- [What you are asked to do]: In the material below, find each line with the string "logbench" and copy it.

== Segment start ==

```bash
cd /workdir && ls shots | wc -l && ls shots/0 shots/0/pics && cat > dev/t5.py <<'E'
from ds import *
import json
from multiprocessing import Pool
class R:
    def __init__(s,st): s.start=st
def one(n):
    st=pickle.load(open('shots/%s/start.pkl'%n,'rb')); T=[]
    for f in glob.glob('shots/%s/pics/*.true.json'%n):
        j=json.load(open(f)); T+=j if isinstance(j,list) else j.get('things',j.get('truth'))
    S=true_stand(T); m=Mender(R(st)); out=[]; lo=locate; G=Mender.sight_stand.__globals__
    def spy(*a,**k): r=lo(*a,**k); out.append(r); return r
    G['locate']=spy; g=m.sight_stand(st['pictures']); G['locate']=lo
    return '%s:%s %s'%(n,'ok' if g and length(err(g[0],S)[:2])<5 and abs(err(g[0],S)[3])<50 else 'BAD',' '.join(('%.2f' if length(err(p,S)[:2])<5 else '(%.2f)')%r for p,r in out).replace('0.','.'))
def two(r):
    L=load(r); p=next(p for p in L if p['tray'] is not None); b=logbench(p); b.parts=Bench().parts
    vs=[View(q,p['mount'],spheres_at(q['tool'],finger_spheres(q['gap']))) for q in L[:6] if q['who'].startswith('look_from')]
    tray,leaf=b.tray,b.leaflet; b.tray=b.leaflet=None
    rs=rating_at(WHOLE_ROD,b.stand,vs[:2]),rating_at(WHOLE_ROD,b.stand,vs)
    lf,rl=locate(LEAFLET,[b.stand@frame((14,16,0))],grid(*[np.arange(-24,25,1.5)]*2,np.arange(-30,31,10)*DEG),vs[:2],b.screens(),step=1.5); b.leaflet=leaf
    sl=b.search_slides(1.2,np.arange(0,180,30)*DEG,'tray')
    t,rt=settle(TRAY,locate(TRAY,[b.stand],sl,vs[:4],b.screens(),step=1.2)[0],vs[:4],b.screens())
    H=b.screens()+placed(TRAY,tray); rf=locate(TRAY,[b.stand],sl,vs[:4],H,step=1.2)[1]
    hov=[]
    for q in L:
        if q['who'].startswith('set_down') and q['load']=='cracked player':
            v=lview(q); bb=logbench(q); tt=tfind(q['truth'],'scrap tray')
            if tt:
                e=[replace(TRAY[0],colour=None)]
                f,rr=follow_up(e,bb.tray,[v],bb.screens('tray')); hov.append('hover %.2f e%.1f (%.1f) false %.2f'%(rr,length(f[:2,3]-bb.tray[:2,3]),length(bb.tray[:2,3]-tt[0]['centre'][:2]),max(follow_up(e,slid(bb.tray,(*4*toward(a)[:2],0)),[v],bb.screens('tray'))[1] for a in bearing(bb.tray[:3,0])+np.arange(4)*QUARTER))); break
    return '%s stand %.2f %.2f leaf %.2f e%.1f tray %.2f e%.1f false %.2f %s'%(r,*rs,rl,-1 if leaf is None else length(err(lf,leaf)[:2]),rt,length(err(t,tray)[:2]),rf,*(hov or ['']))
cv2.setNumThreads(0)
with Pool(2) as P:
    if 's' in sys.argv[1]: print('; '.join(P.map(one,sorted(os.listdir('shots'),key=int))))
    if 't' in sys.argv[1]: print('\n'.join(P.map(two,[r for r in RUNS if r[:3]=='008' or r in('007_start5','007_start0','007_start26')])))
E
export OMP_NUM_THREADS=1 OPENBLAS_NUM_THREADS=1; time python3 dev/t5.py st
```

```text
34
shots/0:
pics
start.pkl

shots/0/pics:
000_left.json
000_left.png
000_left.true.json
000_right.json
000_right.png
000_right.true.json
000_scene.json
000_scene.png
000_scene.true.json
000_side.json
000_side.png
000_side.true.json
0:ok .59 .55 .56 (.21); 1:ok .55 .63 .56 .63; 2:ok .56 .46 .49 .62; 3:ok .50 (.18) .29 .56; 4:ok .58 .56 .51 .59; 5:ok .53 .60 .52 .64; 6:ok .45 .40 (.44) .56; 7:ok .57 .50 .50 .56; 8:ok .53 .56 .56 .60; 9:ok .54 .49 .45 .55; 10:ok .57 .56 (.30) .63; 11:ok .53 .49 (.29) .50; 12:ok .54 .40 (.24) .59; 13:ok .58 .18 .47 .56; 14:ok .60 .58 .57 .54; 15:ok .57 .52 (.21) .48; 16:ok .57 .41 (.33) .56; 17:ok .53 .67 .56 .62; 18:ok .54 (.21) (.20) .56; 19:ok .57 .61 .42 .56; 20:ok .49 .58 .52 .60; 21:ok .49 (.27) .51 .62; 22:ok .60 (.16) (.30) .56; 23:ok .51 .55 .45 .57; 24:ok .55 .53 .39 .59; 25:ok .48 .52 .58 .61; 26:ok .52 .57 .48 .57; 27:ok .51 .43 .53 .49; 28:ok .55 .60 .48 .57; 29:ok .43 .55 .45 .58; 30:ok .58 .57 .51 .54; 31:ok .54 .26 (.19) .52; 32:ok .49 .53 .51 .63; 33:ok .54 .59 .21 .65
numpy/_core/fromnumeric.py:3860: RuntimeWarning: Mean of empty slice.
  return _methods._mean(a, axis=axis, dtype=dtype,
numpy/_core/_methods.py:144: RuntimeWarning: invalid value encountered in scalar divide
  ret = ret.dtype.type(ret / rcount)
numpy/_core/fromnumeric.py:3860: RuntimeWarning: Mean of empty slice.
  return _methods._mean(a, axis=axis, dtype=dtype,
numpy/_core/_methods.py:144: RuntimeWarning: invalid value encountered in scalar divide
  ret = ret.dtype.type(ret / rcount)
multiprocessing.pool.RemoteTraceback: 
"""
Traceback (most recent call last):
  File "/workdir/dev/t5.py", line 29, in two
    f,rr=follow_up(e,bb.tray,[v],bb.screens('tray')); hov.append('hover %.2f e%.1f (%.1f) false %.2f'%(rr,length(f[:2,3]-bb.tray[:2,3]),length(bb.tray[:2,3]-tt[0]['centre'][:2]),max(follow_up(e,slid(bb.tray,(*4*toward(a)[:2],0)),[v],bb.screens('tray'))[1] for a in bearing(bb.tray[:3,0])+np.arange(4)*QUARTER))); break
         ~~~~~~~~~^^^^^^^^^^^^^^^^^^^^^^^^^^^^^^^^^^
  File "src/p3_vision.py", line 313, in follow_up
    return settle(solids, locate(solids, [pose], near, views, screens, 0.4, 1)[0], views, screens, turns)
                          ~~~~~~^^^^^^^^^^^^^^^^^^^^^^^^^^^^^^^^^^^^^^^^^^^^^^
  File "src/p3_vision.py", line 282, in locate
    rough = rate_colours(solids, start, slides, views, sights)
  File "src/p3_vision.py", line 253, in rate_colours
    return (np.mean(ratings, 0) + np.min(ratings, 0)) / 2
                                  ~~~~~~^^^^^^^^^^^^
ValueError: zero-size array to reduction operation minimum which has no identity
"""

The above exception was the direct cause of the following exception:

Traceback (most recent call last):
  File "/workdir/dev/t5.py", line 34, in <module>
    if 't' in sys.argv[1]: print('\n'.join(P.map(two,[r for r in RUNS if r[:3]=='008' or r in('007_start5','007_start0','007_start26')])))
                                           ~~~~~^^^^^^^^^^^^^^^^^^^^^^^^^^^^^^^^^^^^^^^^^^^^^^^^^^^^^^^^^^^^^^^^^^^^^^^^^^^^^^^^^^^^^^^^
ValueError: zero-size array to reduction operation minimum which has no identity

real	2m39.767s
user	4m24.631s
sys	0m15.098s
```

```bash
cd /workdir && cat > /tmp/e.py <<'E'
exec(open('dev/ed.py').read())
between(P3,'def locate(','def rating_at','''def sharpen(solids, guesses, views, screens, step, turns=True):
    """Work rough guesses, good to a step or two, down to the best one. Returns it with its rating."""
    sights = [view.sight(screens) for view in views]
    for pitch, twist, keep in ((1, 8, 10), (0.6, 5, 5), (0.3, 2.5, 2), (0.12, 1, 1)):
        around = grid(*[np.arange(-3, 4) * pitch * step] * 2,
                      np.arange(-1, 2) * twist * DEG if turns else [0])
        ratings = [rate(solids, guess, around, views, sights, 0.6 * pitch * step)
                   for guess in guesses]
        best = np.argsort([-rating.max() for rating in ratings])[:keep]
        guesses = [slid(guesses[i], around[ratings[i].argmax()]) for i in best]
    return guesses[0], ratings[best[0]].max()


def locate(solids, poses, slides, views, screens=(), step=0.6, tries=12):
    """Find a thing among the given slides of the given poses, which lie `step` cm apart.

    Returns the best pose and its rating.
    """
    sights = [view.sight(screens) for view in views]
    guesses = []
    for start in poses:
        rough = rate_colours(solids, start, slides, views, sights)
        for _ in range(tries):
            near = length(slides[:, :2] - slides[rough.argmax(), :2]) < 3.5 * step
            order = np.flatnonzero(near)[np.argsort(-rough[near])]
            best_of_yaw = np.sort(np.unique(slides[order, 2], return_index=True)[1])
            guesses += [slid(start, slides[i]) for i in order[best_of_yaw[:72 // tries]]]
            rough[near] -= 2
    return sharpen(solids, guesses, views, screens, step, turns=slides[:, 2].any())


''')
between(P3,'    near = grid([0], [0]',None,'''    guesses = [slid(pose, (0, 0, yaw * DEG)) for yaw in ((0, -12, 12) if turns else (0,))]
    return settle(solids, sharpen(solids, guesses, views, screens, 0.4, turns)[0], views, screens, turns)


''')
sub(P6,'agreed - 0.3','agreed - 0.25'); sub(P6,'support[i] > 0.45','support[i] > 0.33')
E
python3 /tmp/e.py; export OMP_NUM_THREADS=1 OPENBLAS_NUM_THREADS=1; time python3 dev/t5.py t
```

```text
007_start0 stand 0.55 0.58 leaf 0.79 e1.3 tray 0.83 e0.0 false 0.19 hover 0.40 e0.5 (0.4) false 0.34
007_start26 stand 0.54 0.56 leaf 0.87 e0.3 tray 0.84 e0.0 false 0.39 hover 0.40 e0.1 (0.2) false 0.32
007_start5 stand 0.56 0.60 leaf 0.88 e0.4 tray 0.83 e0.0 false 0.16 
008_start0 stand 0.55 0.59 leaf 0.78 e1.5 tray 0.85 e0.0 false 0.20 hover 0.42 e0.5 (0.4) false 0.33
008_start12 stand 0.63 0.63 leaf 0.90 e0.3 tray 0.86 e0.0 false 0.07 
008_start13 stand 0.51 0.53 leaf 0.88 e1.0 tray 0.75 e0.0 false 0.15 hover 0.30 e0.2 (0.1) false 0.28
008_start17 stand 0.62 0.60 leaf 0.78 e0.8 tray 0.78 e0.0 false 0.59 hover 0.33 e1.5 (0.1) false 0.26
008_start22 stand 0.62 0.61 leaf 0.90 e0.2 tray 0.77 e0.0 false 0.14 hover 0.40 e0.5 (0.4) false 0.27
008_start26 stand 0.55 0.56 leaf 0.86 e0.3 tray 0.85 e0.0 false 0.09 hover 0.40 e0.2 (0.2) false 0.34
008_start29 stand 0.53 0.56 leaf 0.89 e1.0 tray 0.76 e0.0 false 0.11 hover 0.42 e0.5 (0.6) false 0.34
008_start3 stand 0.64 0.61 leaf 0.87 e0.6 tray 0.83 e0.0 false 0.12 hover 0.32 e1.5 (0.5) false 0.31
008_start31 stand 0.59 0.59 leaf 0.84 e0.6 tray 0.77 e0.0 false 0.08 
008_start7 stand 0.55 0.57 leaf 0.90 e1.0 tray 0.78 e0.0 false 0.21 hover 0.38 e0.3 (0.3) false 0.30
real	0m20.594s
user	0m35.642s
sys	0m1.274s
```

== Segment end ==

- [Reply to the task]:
    L=load(r); p=next(p for p in L if p['tray'] is not None); b=logbench(p); b.parts=Bench().parts
            v=lview(q); bb=logbench(q); tt=tfind(q['truth'],'scrap tray')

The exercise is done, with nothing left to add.